WalMart Lied: Must Remove “Made In USA” Logos From Products Made In China, Thailand

When it comes to amusing (albeit predictable) twists of fate, Wal-Mart (WMT) has been the gift that keeps on giving this year. 

In the wake of the giant retailer’s move to hike wages for its lowest-paid employees, the entire world has received a lesson in undergrad economics as $1.5 billion in extra labor costs has led directly to i) pressure on the supply chain, ii) reduced shifts and hours, and iii) layoffs in Bentonville. 

Put simply, when you can’t pass higher labor costs on to customers because your corporate religion revolves around the idea of “everyday low prices”, someone has to make up the difference in order to keep margins from crumbling and that simple fact is costing managers their jobs and vendors their livelihoods. 

When WalMart wasn’t in the news for “plumbing” and/or strongarming the supply chain over the summer it was making headlines for its stance on confederate flag merchandise in the wake of the tragic shooting at a church in downtown Charleston that left 9 African American worshippers dead. In the wake of the racially-motivated massacre, WalMart moved to remove all confederate flag merchandise from the shelves, on the way to insisting that the company “never wants to offend anyone with the products [it] offers.” 

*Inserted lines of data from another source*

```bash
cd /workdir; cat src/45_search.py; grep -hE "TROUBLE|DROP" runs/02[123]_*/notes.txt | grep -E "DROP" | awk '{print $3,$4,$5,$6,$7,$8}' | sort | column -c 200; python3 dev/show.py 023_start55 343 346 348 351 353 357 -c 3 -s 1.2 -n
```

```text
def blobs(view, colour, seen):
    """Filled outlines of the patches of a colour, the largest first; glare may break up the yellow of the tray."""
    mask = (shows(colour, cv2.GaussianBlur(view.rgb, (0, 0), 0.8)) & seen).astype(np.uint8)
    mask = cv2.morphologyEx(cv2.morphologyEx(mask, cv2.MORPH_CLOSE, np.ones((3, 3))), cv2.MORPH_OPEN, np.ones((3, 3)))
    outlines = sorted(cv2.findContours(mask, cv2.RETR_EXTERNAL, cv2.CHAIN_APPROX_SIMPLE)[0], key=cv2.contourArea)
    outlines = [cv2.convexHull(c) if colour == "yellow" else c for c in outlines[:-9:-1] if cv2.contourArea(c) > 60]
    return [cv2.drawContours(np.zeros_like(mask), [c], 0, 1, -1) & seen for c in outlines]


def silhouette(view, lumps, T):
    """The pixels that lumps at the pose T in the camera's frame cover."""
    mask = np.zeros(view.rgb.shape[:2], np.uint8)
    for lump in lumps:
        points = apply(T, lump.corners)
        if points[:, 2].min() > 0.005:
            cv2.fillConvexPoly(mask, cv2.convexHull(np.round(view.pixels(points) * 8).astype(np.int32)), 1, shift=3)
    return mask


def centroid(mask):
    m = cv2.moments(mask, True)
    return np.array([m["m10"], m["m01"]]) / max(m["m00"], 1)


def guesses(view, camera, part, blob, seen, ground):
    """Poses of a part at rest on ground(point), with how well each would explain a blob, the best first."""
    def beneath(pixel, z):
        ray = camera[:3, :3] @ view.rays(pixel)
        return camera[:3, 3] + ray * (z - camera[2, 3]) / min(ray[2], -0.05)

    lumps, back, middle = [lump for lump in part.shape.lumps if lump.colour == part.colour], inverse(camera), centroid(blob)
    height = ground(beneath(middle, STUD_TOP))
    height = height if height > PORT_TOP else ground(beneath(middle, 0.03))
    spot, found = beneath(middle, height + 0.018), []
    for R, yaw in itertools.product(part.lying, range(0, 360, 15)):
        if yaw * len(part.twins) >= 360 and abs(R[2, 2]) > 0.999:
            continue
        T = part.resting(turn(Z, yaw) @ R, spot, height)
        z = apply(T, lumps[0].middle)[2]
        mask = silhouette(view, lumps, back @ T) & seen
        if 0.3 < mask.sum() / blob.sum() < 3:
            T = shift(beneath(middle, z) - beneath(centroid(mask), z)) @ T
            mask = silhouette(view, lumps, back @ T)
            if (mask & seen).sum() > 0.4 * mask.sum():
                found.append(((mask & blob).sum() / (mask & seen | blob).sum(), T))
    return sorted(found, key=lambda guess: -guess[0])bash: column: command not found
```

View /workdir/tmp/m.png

That controversial decision riled some observers who view the flag not as a symbol of hate, but rather as a symbol of America’s southern heritage. 

On Wednesday we learn that WalMart is once again at the center of controversy surrounding the “American heritage” of its products.

Here’s FT:

Walmart has withdrawn claims that some products it was selling were made in America after being pushed into an embarrassing climbdown by a US regulator.

The Federal Trade Commission said on Tuesday that Walmart had taken voluntary steps “to prevent consumer deception” related to “Made in USA” logos that appeared on its products and website.

In the face of persistent criticism over its business practices, Walmart has made a commitment to buy an extra $50bn of US-made products over 10 years a central part of efforts to improve its reputation.

It even enlisted the support of the Obama administration and won praise from Penny Pritzker, the US commerce secretary, for its commitment to US-made products.

However, the FTC began investigating Walmart’s product labelling after it was alerted in June to problematic descriptions of approximately 200 items by a consumer watchdog called Truth in Advertising.

The watchdog said some labelling was false because it did not correctly describe the products’ origins or contained caveats that were “not prominent, clear, and understandable”.

As examples of products that were not made entirely in the US — contrary to their billing — it highlighted a sandwich bag that was produced in Thailand and a toy car that was assembled in the US with some imported parts, including a Chinese steering wheel.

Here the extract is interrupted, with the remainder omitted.